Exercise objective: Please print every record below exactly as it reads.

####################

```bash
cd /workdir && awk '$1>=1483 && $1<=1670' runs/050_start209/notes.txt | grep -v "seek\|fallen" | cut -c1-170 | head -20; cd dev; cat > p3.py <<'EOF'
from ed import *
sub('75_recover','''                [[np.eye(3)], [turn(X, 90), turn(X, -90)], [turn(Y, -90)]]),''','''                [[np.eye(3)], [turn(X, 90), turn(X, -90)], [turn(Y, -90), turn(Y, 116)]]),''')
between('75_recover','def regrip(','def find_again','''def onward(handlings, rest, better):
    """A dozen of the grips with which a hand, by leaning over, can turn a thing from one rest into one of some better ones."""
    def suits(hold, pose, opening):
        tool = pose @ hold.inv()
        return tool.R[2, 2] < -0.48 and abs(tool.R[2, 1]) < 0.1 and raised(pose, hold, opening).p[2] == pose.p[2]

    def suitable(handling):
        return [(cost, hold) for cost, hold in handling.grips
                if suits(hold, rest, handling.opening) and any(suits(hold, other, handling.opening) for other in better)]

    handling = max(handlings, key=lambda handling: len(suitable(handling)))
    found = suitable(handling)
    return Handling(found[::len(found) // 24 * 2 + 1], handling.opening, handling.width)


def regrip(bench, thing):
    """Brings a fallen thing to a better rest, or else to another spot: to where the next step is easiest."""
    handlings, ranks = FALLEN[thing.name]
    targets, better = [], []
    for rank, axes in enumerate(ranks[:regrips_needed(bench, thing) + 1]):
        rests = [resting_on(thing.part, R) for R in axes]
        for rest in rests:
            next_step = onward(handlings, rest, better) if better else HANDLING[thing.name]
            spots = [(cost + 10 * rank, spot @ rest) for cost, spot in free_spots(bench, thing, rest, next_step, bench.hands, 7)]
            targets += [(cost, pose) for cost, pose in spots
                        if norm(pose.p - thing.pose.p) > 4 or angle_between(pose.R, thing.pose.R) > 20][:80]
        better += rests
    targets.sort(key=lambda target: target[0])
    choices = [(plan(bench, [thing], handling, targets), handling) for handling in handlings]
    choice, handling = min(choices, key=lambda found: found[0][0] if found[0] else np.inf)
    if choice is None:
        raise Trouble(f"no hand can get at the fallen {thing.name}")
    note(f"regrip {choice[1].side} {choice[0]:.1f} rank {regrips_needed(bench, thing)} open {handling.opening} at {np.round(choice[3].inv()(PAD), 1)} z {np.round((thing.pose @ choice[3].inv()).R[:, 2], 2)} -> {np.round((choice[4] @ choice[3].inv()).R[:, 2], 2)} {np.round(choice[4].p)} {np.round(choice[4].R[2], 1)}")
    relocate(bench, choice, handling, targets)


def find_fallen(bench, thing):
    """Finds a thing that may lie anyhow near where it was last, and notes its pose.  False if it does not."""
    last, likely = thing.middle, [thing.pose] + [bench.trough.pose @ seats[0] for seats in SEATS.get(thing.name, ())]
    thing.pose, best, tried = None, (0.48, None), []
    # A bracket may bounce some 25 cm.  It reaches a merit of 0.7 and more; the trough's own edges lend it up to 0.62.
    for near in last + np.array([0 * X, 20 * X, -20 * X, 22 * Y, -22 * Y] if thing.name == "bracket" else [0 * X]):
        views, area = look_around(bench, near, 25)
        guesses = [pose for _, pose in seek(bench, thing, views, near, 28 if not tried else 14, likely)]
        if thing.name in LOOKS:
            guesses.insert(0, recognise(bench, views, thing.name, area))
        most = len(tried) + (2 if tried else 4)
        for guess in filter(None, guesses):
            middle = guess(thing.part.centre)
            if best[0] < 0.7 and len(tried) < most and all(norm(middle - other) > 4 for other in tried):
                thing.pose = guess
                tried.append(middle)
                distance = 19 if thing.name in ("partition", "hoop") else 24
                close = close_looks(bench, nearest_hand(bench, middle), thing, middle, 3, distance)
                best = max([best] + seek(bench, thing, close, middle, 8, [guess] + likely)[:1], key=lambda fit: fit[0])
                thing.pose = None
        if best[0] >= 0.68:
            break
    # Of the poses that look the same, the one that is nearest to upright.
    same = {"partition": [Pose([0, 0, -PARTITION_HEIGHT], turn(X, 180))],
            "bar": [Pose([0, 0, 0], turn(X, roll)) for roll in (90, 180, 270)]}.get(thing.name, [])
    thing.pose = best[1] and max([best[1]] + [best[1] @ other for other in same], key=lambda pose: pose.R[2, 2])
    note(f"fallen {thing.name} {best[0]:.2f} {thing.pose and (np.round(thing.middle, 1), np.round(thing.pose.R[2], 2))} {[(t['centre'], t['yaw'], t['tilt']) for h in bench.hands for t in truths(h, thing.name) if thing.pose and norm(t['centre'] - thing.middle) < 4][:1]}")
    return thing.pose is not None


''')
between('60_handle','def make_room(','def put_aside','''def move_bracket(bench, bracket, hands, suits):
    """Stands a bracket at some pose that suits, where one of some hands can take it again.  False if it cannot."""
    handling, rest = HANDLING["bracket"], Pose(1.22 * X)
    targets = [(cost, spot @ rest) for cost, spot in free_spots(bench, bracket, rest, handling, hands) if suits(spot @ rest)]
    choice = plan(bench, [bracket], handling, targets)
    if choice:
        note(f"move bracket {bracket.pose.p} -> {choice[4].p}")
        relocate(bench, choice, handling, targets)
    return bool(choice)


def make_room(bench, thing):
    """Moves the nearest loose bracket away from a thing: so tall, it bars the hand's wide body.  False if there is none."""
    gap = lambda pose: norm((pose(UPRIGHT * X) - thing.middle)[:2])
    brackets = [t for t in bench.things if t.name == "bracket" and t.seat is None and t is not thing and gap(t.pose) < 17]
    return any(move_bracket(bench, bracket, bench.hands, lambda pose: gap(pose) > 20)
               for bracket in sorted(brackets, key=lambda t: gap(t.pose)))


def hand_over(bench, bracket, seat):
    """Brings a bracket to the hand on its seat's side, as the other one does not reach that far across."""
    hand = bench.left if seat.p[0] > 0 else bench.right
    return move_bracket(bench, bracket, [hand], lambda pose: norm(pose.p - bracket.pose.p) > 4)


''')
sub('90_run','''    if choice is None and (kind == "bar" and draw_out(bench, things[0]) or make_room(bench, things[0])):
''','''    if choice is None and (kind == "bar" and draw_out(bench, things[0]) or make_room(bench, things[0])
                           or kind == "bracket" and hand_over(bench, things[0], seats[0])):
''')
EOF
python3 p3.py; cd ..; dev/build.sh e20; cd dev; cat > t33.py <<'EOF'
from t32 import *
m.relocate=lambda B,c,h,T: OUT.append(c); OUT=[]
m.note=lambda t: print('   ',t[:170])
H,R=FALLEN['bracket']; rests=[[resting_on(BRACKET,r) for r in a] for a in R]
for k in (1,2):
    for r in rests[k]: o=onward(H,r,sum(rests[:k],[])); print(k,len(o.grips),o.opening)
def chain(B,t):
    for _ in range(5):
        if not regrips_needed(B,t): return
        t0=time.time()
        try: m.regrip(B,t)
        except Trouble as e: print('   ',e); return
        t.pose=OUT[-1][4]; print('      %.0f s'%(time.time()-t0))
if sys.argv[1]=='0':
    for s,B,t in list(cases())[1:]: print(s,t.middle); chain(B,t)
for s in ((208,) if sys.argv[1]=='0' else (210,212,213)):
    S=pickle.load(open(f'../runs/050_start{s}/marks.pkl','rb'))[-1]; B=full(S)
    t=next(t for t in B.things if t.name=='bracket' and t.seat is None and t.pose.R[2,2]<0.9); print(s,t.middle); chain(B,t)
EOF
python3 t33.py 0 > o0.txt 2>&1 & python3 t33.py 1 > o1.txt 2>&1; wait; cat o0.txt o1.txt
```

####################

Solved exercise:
```bash
cd /workdir && awk '$1>=1483 && $1<=1670' runs/050_start209/notes.txt | grep -v "seek\|fallen" | cut -c1-170 | head -20; cd dev; cat > p3.py <<'EOF'
from ed import *
sub('75_recover','''                [[np.eye(3)], [turn(X, 90), turn(X, -90)], [turn(Y, -90)]]),''','''                [[np.eye(3)], [turn(X, 90), turn(X, -90)], [turn(Y, -90), turn(Y, 116)]]),''')
between('75_recover','def regrip(','def find_again','''def onward(handlings, rest, better):
    """A dozen of the grips with which a hand, by leaning over, can turn a thing from one rest into one of some better ones."""
    def suits(hold, pose, opening):
        tool = pose @ hold.inv()
        return tool.R[2, 2] < -0.48 and abs(tool.R[2, 1]) < 0.1 and raised(pose, hold, opening).p[2] == pose.p[2]

    def suitable(handling):
        return [(cost, hold) for cost, hold in handling.grips
                if suits(hold, rest, handling.opening) and any(suits(hold, other, handling.opening) for other in better)]

    handling = max(handlings, key=lambda handling: len(suitable(handling)))
    found = suitable(handling)
    return Handling(found[::len(found) // 24 * 2 + 1], handling.opening, handling.width)


def regrip(bench, thing):
    """Brings a fallen thing to a better rest, or else to another spot: to where the next step is easiest."""
    handlings, ranks = FALLEN[thing.name]
    targets, better = [], []
    for rank, axes in enumerate(ranks[:regrips_needed(bench, thing) + 1]):
        rests = [resting_on(thing.part, R) for R in axes]
        for rest in rests:
            next_step = onward(handlings, rest, better) if better else HANDLING[thing.name]
            spots = [(cost + 10 * rank, spot @ rest) for cost, spot in free_spots(bench, thing, rest, next_step, bench.hands, 7)]
            targets += [(cost, pose) for cost, pose in spots
                        if norm(pose.p - thing.pose.p) > 4 or angle_between(pose.R, thing.pose.R) > 20][:80]
        better += rests
    targets.sort(key=lambda target: target[0])
    choices = [(plan(bench, [thing], handling, targets), handling) for handling in handlings]
    choice, handling = min(choices, key=lambda found: found[0][0] if found[0] else np.inf)
    if choice is None:
        raise Trouble(f"no hand can get at the fallen {thing.name}")
    note(f"regrip {choice[1].side} {choice[0]:.1f} rank {regrips_needed(bench, thing)} open {handling.opening} at {np.round(choice[3].inv()(PAD), 1)} z {np.round((thing.pose @ choice[3].inv()).R[:, 2], 2)} -> {np.round((choice[4] @ choice[3].inv()).R[:, 2], 2)} {np.round(choice[4].p)} {np.round(choice[4].R[2], 1)}")
    relocate(bench, choice, handling, targets)


def find_fallen(bench, thing):
    """Finds a thing that may lie anyhow near where it was last, and notes its pose.  False if it does not."""
    last, likely = thing.middle, [thing.pose] + [bench.trough.pose @ seats[0] for seats in SEATS.get(thing.name, ())]
    thing.pose, best, tried = None, (0.48, None), []
    # A bracket may bounce some 25 cm.  It reaches a merit of 0.7 and more; the trough's own edges lend it up to 0.62.
    for near in last + np.array([0 * X, 20 * X, -20 * X, 22 * Y, -22 * Y] if thing.name == "bracket" else [0 * X]):
        views, area = look_around(bench, near, 25)
        guesses = [pose for _, pose in seek(bench, thing, views, near, 28 if not tried else 14, likely)]
        if thing.name in LOOKS:
            guesses.insert(0, recognise(bench, views, thing.name, area))
        most = len(tried) + (2 if tried else 4)
        for guess in filter(None, guesses):
            middle = guess(thing.part.centre)
            if best[0] < 0.7 and len(tried) < most and all(norm(middle - other) > 4 for other in tried):
                thing.pose = guess
                tried.append(middle)
                distance = 19 if thing.name in ("partition", "hoop") else 24
                close = close_looks(bench, nearest_hand(bench, middle), thing, middle, 3, distance)
                best = max([best] + seek(bench, thing, close, middle, 8, [guess] + likely)[:1], key=lambda fit: fit[0])
                thing.pose = None
        if best[0] >= 0.68:
            break
    # Of the poses that look the same, the one that is nearest to upright.
    same = {"partition": [Pose([0, 0, -PARTITION_HEIGHT], turn(X, 180))],
            "bar": [Pose([0, 0, 0], turn(X, roll)) for roll in (90, 180, 270)]}.get(thing.name, [])
    thing.pose = best[1] and max([best[1]] + [best[1] @ other for other in same], key=lambda pose: pose.R[2, 2])
    note(f"fallen {thing.name} {best[0]:.2f} {thing.pose and (np.round(thing.middle, 1), np.round(thing.pose.R[2], 2))} {[(t['centre'], t['yaw'], t['tilt']) for h in bench.hands for t in truths(h, thing.name) if thing.pose and norm(t['centre'] - thing.middle) < 4][:1]}")
    return thing.pose is not None


''')
between('60_handle','def make_room(','def put_aside','''def move_bracket(bench, bracket, hands, suits):
    """Stands a bracket at some pose that suits, where one of some hands can take it again.  False if it cannot."""
    handling, rest = HANDLING["bracket"], Pose(1.22 * X)
    targets = [(cost, spot @ rest) for cost, spot in free_spots(bench, bracket, rest, handling, hands) if suits(spot @ rest)]
    choice = plan(bench, [bracket], handling, targets)
    if choice:
        note(f"move bracket {bracket.pose.p} -> {choice[4].p}")
        relocate(bench, choice, handling, targets)
    return bool(choice)


def make_room(bench, thing):
    """Moves the nearest loose bracket away from a thing: so tall, it bars the hand's wide body.  False if there is none."""
    gap = lambda pose: norm((pose(UPRIGHT * X) - thing.middle)[:2])
    brackets = [t for t in bench.things if t.name == "bracket" and t.seat is None and t is not thing and gap(t.pose) < 17]
    return any(move_bracket(bench, bracket, bench.hands, lambda pose: gap(pose) > 20)
               for bracket in sorted(brackets, key=lambda t: gap(t.pose)))


def hand_over(bench, bracket, seat):
    """Brings a bracket to the hand on its seat's side, as the other one does not reach that far across."""
    hand = bench.left if seat.p[0] > 0 else bench.right
    return move_bracket(bench, bracket, [hand], lambda pose: norm(pose.p - bracket.pose.p) > 4)


''')
sub('90_run','''    if choice is None and (kind == "bar" and draw_out(bench, things[0]) or make_room(bench, things[0])):
''','''    if choice is None and (kind == "bar" and draw_out(bench, things[0]) or make_room(bench, things[0])
                           or kind == "bracket" and hand_over(bench, things[0], seats[0])):
''')
EOF
python3 p3.py; cd ..; dev/build.sh e20; cd dev; cat > t33.py <<'EOF'
from t32 import *
m.relocate=lambda B,c,h,T: OUT.append(c); OUT=[]
m.note=lambda t: print('   ',t[:170])
H,R=FALLEN['bracket']; rests=[[resting_on(BRACKET,r) for r in a] for a in R]
for k in (1,2):
    for r in rests[k]: o=onward(H,r,sum(rests[:k],[])); print(k,len(o.grips),o.opening)
def chain(B,t):
    for _ in range(5):
        if not regrips_needed(B,t): return
        t0=time.time()
        try: m.regrip(B,t)
        except Trouble as e: print('   ',e); return
        t.pose=OUT[-1][4]; print('      %.0f s'%(time.time()-t0))
if sys.argv[1]=='0':
    for s,B,t in list(cases())[1:]: print(s,t.middle); chain(B,t)
for s in ((208,) if sys.argv[1]=='0' else (210,212,213)):
    S=pickle.load(open(f'../runs/050_start{s}/marks.pkl','rb'))[-1]; B=full(S)
    t=next(t for t in B.things if t.name=='bracket' and t.seat is None and t.pose.R[2,2]<0.9); print(s,t.middle); chain(B,t)
EOF
python3 t33.py 0 > o0.txt 2>&1 & python3 t33.py 1 > o1.txt 2>&1; wait; cat o0.txt o1.txt
```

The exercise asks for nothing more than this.